Nos unen tantas cosas, tantas causas, tantas razones. Hay
argumentos históricos y cotidianos para hacer piña, para aliarse sin fracturas.
Sin embargo las mujeres nos relacionamos entre nosotras de una manera extraña.
Además de la feroz competencia reinante en lo profesional,
se suma la carrera por el amor y el cuerpo perfecto que hace que todos los
vínculos entre chicas se tiñan de un color un tanto opaco.
Pienso en la relación más pura y entrañable entre mujeres,
de la que surge todo lo demás: las madres y sus hijas.
Peculiar, compleja hasta decir basta, tupida, accidentada.
Difícil. Siempre.
Imagínate entre amigas o compañeras, cuñadas, primas,
hermanas…
Es cierto que muchas veces la relación con una amiga puede
ser mucho más resistente y cariñosa que con alguien a quien te une la sangre, pero
así y todo siempre hay una zona oscura habitada por silencios infranqueables.
Aunque esa otra mujer sea nuestra hija, nieta, amiga del
alma o gemela monocigótica.
Cosas de las que no hablamos y palabras que bajo ninguna
circunstancia se pronuncian.
Son conversaciones omitidas, cuando no directamente negadas
como si fuera una tradición sagrada. Una promesa a cambio de que la vida siga.
Y ese silencio ha contribuido por los siglos de los siglos a
mantener a las mujeres –a todas las mujeres–, ignorantes de muchas cosas
esenciales y a salvo o ajenas a ciertas verdades fundamentales. Cuyo poder
radica justo en eso: las envuelve un silencio férreo.

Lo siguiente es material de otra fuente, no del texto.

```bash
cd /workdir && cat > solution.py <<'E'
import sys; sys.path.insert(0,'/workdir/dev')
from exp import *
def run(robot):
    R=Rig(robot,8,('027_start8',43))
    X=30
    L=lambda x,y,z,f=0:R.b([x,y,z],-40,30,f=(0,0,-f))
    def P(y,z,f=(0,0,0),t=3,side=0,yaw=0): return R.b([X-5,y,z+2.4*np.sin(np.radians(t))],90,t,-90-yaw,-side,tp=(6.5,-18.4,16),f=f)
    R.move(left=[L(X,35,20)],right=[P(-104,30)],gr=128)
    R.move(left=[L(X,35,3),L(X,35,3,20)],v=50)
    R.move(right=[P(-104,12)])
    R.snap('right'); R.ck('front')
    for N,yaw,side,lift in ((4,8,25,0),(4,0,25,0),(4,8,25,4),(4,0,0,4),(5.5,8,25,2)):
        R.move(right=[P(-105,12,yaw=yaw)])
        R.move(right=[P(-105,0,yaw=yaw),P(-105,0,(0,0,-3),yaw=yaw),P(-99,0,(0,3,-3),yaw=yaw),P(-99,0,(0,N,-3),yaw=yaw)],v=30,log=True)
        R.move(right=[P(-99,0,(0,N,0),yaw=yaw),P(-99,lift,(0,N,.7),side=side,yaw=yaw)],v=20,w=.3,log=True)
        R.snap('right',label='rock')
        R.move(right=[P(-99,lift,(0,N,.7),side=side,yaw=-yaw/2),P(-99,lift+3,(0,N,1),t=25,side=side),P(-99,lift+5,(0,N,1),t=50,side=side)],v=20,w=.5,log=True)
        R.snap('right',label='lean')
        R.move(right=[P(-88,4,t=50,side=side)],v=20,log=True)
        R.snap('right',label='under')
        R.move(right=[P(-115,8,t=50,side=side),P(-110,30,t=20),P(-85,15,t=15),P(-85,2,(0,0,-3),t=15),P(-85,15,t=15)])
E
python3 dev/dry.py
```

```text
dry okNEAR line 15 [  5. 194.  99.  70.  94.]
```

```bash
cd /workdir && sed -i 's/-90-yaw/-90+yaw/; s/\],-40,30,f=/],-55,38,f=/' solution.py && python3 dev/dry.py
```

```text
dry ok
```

Hoy, por mencionar sólo una, me pregunto por qué las mujeres
no decimos la verdad sobre lo que es estar casada. No nos transmitimos entre
nosotras ningún mensaje revelador con lo visto y lo vivido de generación en
generación.
Puede que sea porque nadie nos los dijo a nosotras y
nosotras no vamos a ser la primera en romper el pacto.
Y cuando decimos que vamos a dar el gran paso todo son
festejos.
Nuestra madre nos lleva a una habitación aparte para darnos
un pañuelo que era de la abuelita, pero no nos lleva a una habitación cerrada
para decirnos: “tienes que saber que esto que sientes ahora, se te va a pasar
en no más de dos años y que luego vendrá una caída lenta, pero sin pausa, en un
tedio intragable que con el tiempo se volverá indiferencia y del que no te
salvan ni hijos ni perros ni gatos”.
Bueno, mi madre lloró cuando le dije que me había casado, tal
vez no de emoción, ve tú a saber…
Por mucha confianza que haya entre mujeres, ni borrachas
sacamos la verdad sobre lo que sucede al fondo de nuestras vidas.
Supongo que entre amigas hay una cuestión que tiene que ver
con la reputación y la imagen; y que en familia hay estructuras que dependen de
que todo parezca firme y bueno. Aunque sea a base de correr un tupido velo.
Podemos hablar con todo detalle del tamaño de fulano y los
fluidos de mengano, pero no hay costumbre de mirar a los ojos a tu hermana
menor y con seriedad explicarle el aguante prodigioso que hay que tener para tener profesión y “familia”, y darle un par de alternativas.
Es cierto que la observación hace mucho y que nos damos
cuenta de algunas cosas nosotras solas, pero me resulta muy extraña la falta de
transmisión del conocimiento vivencial entre mujeres.
No hay relato entre
nosotras sobre sentimientos, pensamientos e incluso hechos poco convenientes
(en lo profundo) o difíciles de encajar.
Casi todo se remite a la anécdota del
momento, algún consejo para sobrellevar la soledad o el hastío, unas risas
sobre lo que nos gustaría ser o tener y hombros para llorar.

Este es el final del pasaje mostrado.